Wednesday 20 February 2013

The Durban Moment Forty Years On

by Richard Pithouse

January marked the fortieth anniversary of the 1973 Durban strikes. In commemoration of the strikes, and their wider political context, Omar Badsha's South African History Online project and Rhodes University are hosting a conference on the Durban Moment from the 21st to the 23rd of February.

The idea of the Durban Moment is generally taken to refer to the years between 1970 and 1974 during which there was a remarkable flowering of intellectual and political creativity in the city. A new generation seized their time and developed a new politics independent of both the official nationalist movement, which at the time couldn't see beyond an armed struggle that was going nowhere, and the Stalinist left. The leading figures in this ferment were Steve Biko and Rick Turner, the central political projects were the Black Consciousness and trade union movements and the key events were the Durban strikes in January 1973 and the rally in support of Frelimo in September 1974. The Durban strikes led to the formation of the black trade union movement and the Frelimo rally is sometimes said to have inaugurated a new attitude of embodied defiance that exploded into the Soweto rebellion in 1976.

Serious repression of the new forms of dissent developing in Durban had begun with the banning of Biko and Turner, amongst others, in early1973 and escalated with the arrest of leading Black Consciousness activists in the wake of the Frelimo rally. Biko was murdered in September 1977 and in a national crackdown in October that year eighteen Black Consciousness organisations and two newspapers were banned and around seventy activists were arrested. In January the following year Turner was murdered too.

The Durban Moment had its roots in the University of Natal where Biko was a student and Turner a lecturer and was inspired, along with other influences ranging from James Cone's black theology to Jean-Paul Sartre's philosophy of freedom, by the student revolt that had swept the world in 1968. But, unlike some of the recent attempts to connect to international movements, initiatives, ideas and attitudes with an international reach were brought into an enabling conversation with local realities rather than being adopted wholesale as if real political meaning had to be imported in the form of a franchise.

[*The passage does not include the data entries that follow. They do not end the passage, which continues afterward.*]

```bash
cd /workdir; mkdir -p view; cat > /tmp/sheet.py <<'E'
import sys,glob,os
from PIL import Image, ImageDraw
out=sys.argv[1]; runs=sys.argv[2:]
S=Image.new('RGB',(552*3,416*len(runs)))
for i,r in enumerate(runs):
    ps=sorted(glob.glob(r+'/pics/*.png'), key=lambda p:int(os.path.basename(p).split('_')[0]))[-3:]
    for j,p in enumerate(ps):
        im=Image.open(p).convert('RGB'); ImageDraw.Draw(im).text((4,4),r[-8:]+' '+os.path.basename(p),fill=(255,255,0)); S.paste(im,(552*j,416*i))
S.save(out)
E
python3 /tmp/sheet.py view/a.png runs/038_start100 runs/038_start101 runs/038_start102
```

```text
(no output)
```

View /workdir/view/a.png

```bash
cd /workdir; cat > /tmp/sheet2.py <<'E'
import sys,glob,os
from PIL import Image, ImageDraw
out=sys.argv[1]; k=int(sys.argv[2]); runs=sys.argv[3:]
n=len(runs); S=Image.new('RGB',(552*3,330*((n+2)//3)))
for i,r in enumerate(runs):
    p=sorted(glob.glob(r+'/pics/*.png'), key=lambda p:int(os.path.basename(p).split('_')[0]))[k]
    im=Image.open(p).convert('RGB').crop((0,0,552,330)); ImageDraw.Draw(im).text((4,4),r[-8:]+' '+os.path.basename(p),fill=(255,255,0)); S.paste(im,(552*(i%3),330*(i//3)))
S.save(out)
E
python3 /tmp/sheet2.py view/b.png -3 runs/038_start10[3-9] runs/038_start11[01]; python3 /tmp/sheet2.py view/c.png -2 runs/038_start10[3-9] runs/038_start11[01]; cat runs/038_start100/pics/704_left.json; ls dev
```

Biko and Turner were both charismatic men but neither of them exploited this to develop a cult of personality or to try and substitute their own personalities, as impressive as they were, for building real intellectual and political movements. On the contrary they both used their charisma to encourage rather than to police open and rational discussion, to build organisations and institutions and to encourage other people to find their own way into independent voice and action.

The politics of the Durban Moment was characterised by much more debate, diversity and intersection between different projects than is often assumed but, while easy generalisations are unhelpful, its clear that a consciousness of how domination was mediated through gender was not its great strength. There were many strong women, including, amongst others, Harriet Bolton, Phyllis Naidoo and Mamphele Ramphele, who were central to the courage and creativity of the time. But the attempts to root new forms of politics in the experiences and organisation of black people and factory workers were often, implicitly or explicitly, inflected with masculinist assumptions.

Nonetheless the assertion of popular organisation rooted in autonomy – black autonomy from white paternalism and workers' autonomy from elite nationalism, as well as the autonomy of the individual consciousness, was an invaluable break from modes of more authoritarian politics that imagined liberation in terms of the manipulation of 'the masses' from above.

At a time when the state, in practice if not in principle, is frequently a vehicle for aspirations that are more predatory than developmental, prospects for progress are often conceived in strictly technocratic terms and popular autonomy from the ruling alliance is sometimes openly described as treason there is much to be gained from a more nuanced inventory of our political and intellectual history than that offered by the presentation of the history of resistance to apartheid in increasingly narrow and militaristic terms.

But when it comes to charting new paths the old certainties are inadequate. Trade unionism has descended into a serious moral and political crisis much of it rooted in a steady enmeshment with capital, the state and the ruling party. The independent left, in its various forms, has often substituted support for charismatic authority or NGO projects for the work of building popular organisation and has largely failed to locate itself amidst the ongoing popular rebellion.

It is important to remember that political innovation occurs in distinct sequences often tied to particular locations and specific social subjects. If political innovation is not repressed or does not exhaust itself there is a tendency, over time, to sclerosis which may take the form of bureaucratisation, elite capture or a retreat into fixed dogma. The political and intellectual earthquake that rolled out from Durban in the early 70s was not immune to these tendencies. We honour it not by seeking to turn its innovation into sterile dogma that can only blind us to new innovation but, rather, by seeking to repeat its creative and courageous engagement with our time and place.